Ogbeivor Collins, Elsabbagh Lina
Rehabilitation Department, John Hopkins Aramco Healthcare, Dhahran, Kingdom of Saudi Arabia.
Musculoskeletal Care. 2021 Dec;19(4):436-456. doi: 10.1002/msc.1541. Epub 2021 Mar 14.
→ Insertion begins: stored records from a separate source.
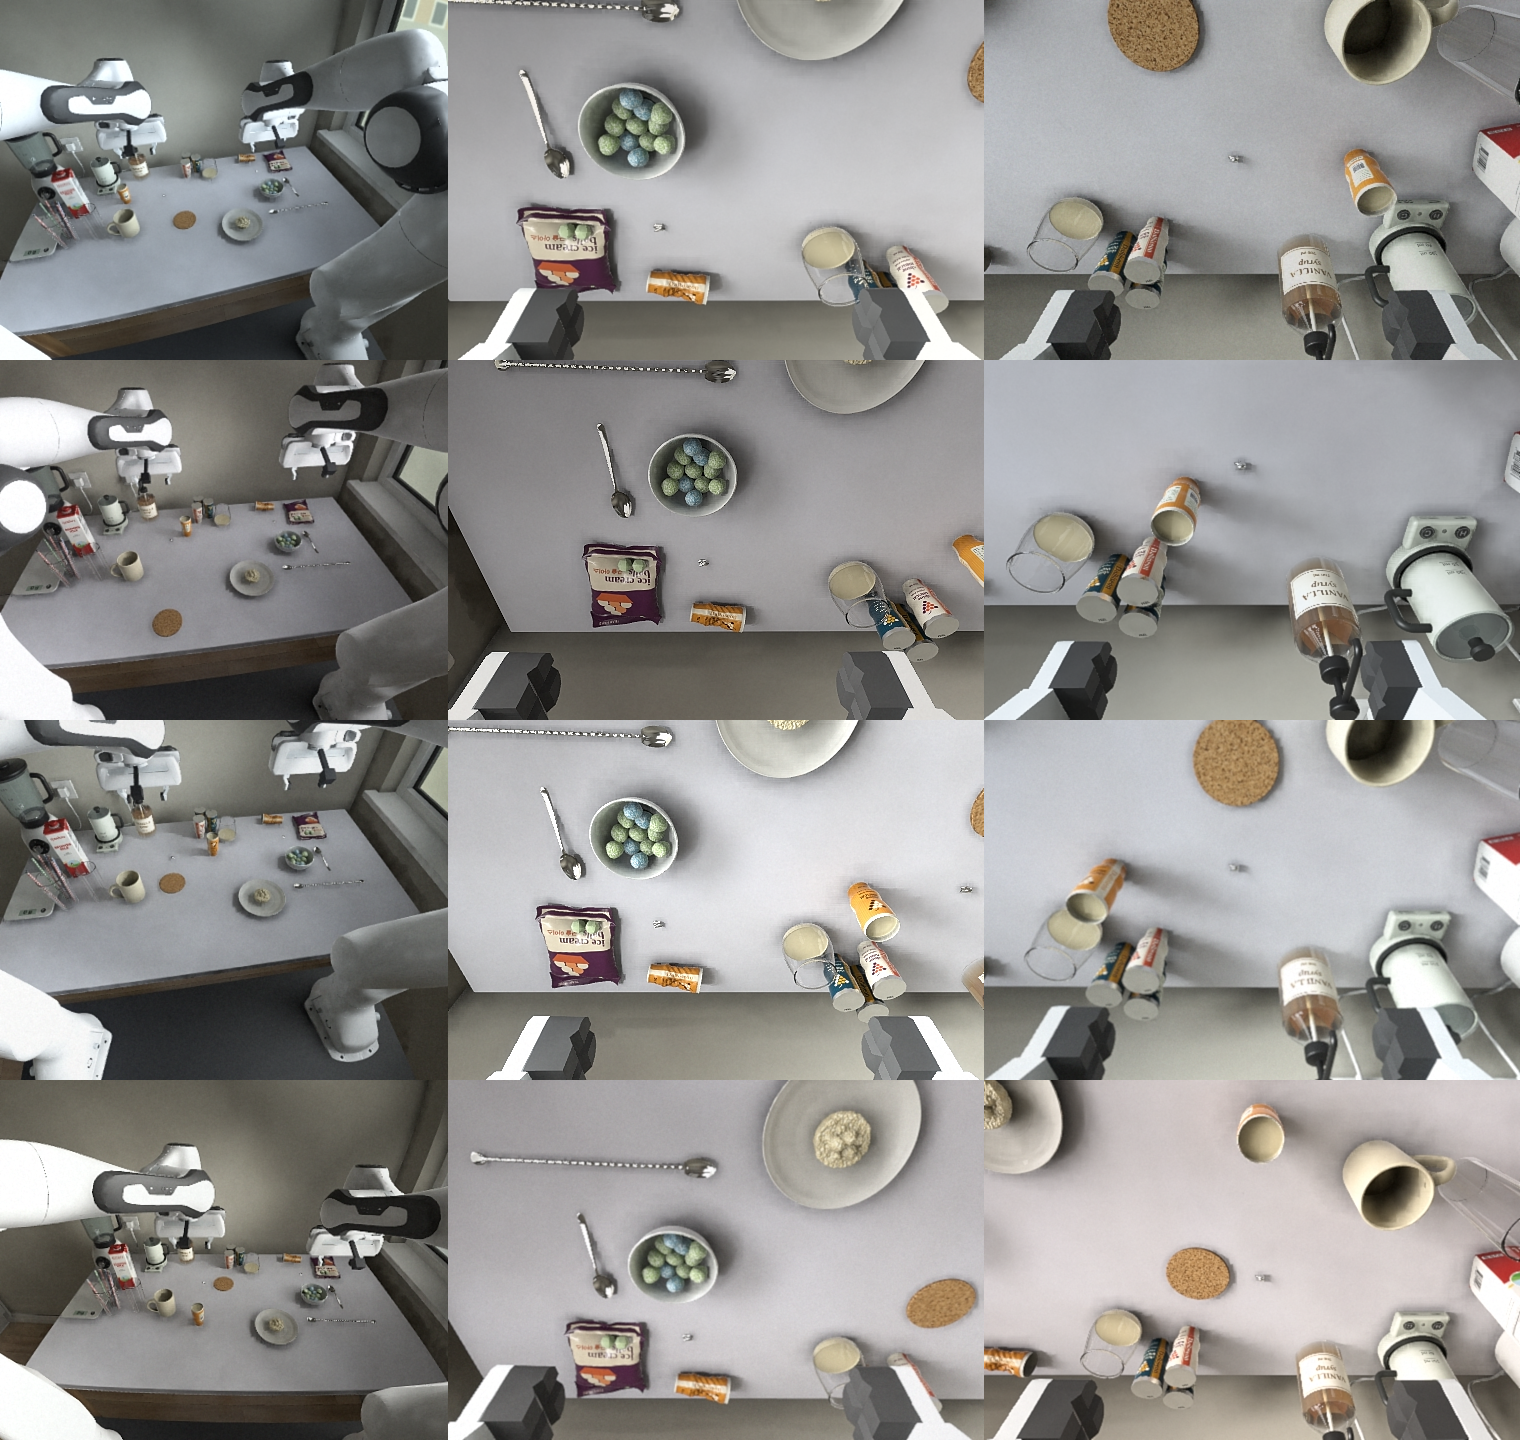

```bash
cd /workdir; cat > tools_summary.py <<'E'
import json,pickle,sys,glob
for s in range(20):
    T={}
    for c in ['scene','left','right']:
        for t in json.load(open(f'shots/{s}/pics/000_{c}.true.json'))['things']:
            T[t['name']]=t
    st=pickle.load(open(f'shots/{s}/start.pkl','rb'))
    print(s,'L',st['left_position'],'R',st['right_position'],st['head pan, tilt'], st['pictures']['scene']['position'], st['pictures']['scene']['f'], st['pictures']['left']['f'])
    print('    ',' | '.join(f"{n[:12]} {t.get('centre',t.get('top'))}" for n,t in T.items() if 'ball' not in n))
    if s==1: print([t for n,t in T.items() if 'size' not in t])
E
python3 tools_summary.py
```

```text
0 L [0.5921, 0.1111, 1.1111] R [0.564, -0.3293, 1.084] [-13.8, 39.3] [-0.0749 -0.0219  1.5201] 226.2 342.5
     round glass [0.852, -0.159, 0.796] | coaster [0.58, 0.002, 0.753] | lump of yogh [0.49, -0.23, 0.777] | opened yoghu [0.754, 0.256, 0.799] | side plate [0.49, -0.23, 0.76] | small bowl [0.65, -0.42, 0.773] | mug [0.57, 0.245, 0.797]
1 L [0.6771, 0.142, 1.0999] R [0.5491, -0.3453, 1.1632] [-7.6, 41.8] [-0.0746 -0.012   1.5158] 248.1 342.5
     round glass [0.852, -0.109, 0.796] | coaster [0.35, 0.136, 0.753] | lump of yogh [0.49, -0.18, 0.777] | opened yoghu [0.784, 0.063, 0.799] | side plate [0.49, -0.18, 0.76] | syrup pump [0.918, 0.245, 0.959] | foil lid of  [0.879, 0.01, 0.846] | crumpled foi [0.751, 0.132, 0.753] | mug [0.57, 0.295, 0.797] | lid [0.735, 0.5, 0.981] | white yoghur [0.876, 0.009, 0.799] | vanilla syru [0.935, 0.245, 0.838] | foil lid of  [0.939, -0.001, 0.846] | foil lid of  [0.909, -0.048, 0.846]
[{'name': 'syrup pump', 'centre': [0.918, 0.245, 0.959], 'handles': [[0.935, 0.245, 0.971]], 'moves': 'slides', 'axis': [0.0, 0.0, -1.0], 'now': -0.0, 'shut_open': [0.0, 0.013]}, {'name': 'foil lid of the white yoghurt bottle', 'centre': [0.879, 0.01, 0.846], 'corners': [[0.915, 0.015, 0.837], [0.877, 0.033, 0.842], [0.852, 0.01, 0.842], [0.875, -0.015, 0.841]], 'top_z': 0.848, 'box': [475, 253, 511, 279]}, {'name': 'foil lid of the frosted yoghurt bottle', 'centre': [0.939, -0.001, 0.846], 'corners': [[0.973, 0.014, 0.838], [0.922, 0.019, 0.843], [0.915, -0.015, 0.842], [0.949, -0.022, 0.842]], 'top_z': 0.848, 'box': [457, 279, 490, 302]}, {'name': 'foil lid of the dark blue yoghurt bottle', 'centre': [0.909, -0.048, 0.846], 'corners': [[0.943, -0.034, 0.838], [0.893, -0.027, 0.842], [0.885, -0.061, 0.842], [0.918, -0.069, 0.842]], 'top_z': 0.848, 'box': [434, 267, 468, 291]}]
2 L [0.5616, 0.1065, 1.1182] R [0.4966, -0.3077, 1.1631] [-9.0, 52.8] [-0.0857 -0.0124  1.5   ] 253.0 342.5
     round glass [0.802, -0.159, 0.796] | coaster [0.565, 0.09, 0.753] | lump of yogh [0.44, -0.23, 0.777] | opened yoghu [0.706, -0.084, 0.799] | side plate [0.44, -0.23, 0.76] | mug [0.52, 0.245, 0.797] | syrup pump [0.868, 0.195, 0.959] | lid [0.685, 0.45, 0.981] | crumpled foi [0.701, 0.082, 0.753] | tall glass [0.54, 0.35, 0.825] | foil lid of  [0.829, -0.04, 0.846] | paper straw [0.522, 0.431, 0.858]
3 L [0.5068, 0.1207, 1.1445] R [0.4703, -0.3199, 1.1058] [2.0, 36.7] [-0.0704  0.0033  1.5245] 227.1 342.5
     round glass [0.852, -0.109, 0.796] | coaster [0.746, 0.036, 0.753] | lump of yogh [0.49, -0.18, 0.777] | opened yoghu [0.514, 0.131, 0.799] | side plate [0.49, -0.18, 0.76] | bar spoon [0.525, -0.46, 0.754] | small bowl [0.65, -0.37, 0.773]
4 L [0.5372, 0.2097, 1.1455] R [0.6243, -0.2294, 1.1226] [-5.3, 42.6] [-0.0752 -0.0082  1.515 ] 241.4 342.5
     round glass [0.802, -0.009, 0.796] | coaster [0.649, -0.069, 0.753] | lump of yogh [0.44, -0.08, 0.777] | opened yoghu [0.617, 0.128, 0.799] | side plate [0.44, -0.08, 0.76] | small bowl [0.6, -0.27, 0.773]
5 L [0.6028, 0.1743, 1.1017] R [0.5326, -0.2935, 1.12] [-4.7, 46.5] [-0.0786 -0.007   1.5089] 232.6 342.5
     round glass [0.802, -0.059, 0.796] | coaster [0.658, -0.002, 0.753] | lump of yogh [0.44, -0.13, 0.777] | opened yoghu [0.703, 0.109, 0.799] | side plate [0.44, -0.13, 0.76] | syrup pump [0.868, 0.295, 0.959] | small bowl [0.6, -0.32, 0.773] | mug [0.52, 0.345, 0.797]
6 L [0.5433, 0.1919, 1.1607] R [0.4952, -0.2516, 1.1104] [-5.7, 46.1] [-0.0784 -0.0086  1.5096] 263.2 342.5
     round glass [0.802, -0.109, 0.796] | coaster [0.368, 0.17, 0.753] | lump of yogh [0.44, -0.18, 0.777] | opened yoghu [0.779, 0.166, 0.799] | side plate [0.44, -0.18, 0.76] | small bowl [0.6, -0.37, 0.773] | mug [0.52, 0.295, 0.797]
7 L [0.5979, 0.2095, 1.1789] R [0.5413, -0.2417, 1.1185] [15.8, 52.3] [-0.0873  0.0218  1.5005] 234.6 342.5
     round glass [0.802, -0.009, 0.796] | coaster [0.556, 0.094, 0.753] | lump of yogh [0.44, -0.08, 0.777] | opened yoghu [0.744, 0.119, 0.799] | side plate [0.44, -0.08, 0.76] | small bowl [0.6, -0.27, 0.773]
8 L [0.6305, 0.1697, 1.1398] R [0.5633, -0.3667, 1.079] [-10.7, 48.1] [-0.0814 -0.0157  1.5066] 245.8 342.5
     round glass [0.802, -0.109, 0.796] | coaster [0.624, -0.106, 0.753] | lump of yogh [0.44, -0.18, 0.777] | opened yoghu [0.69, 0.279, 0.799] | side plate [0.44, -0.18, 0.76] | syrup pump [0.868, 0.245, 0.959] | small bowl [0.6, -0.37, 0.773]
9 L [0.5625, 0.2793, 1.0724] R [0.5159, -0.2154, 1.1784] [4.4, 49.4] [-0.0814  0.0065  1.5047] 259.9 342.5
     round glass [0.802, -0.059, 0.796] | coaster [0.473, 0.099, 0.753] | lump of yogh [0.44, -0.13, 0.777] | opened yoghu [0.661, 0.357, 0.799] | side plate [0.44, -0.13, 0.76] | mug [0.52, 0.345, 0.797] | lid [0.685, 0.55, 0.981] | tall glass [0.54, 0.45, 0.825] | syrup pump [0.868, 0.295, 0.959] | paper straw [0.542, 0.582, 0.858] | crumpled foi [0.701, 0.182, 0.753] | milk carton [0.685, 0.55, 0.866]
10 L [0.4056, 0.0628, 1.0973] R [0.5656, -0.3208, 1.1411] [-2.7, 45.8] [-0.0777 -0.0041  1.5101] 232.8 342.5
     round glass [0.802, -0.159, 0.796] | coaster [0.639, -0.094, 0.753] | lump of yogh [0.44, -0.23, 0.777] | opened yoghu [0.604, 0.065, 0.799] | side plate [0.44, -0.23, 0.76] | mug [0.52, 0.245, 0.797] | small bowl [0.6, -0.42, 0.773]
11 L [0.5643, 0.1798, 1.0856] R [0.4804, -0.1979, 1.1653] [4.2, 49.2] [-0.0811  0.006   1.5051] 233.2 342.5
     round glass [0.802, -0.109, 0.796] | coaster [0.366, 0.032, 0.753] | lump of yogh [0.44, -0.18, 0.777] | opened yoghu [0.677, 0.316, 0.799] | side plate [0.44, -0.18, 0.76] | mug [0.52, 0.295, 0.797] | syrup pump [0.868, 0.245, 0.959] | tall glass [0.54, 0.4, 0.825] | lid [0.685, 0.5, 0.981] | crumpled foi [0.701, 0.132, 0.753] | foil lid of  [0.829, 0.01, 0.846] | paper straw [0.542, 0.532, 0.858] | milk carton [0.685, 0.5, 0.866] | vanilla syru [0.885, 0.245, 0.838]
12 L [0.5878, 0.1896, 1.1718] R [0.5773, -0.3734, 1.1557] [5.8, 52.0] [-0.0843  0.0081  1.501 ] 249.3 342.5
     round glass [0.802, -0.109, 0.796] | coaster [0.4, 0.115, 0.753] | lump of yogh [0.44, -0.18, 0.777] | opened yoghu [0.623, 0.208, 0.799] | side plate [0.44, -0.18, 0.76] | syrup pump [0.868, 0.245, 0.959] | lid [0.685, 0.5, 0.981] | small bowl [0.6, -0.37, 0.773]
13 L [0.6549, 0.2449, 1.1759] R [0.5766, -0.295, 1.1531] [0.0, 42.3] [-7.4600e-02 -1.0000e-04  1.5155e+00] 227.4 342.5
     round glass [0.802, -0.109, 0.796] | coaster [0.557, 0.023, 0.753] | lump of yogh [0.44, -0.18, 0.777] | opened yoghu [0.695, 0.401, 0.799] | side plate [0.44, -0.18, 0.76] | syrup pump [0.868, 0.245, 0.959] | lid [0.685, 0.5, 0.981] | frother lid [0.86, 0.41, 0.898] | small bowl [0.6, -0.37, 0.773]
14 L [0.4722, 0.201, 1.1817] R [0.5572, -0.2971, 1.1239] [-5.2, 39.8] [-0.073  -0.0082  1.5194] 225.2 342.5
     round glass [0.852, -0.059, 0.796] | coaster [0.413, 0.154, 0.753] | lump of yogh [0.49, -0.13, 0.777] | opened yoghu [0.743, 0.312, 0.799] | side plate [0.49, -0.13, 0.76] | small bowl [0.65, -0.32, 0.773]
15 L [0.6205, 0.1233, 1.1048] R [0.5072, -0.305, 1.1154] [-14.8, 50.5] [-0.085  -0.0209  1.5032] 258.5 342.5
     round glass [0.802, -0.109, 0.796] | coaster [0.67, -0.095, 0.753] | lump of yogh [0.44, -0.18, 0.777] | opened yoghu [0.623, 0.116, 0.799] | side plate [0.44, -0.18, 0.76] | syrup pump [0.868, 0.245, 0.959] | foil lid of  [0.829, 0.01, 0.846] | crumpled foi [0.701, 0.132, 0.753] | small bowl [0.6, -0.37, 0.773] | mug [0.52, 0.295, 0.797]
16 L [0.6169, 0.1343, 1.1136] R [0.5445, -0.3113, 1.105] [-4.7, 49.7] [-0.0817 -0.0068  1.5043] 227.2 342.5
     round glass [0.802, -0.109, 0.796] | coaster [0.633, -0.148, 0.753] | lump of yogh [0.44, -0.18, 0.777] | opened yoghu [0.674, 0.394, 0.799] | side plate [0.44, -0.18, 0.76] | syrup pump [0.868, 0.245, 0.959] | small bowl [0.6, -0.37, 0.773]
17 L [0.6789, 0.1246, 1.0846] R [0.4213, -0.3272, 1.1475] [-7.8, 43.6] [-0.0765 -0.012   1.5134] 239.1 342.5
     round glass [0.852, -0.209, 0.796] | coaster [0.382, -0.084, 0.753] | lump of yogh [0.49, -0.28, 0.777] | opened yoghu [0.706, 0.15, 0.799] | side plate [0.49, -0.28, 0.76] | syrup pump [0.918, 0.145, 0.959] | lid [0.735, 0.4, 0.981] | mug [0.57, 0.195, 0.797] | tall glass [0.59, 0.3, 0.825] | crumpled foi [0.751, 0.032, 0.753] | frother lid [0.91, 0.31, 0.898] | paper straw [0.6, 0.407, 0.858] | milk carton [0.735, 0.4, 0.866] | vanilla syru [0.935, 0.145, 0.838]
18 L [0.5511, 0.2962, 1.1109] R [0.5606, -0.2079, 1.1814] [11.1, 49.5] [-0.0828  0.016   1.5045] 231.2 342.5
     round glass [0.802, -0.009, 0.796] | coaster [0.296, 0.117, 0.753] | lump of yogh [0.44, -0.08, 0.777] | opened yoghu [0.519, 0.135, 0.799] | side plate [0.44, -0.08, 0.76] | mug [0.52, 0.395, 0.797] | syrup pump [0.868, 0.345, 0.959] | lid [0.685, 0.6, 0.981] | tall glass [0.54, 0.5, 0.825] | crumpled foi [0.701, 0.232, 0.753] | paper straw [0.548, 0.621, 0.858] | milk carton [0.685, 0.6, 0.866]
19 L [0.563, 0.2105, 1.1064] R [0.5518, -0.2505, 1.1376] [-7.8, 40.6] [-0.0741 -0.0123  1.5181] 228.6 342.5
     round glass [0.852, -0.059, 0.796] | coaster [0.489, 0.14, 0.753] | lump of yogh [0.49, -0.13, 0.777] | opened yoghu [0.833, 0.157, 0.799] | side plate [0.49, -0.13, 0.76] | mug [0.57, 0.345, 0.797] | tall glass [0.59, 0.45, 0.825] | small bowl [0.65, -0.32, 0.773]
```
Research evidence suggests that a stratified care management approach is better at improving clinical and economic outcomes for low back pain (LBP) patients compared with usual care in the short-term. However, it is uncertain if these health and economic benefits are sustainable in the longer term.
To determine the effectiveness of stratified care compared with standard physiotherapy for LBP treatment.
A comprehensive search was undertaken of seven electronic databases (CINAHL, MEDLINE, Pedro, EMBASE, PsycINFO, Cochrane Register for Controlled Trials and Web of Science with full text. No time limits were applied, but studies were limited to English language publications and those involving human participants. Two independent reviewers undertook study selection, data extraction and appraisal of study RESULTS: In total, 6,842 patients (18 years and above) were included in the 8 trials reviewed - 4 were randomised controlled trials (RCTs) and the other 4 were non-RCTs. The pooled analysis of 3 studies (n = 2,460) demonstrated a strong evidence in favour of stratified care over standard care at improving overall pain (WMD [random] 0.46 [95% CI 0.21, 0.71]; P < 0.0003), with overall effect (Z = 3.6) and (RMDQ) scores (WMD [random] 0.71 [95% CI 0.05, 1.37]; P < 0.03), with overall effect (Z = 2.11) at 3, 4- and 6-months follow-up periods.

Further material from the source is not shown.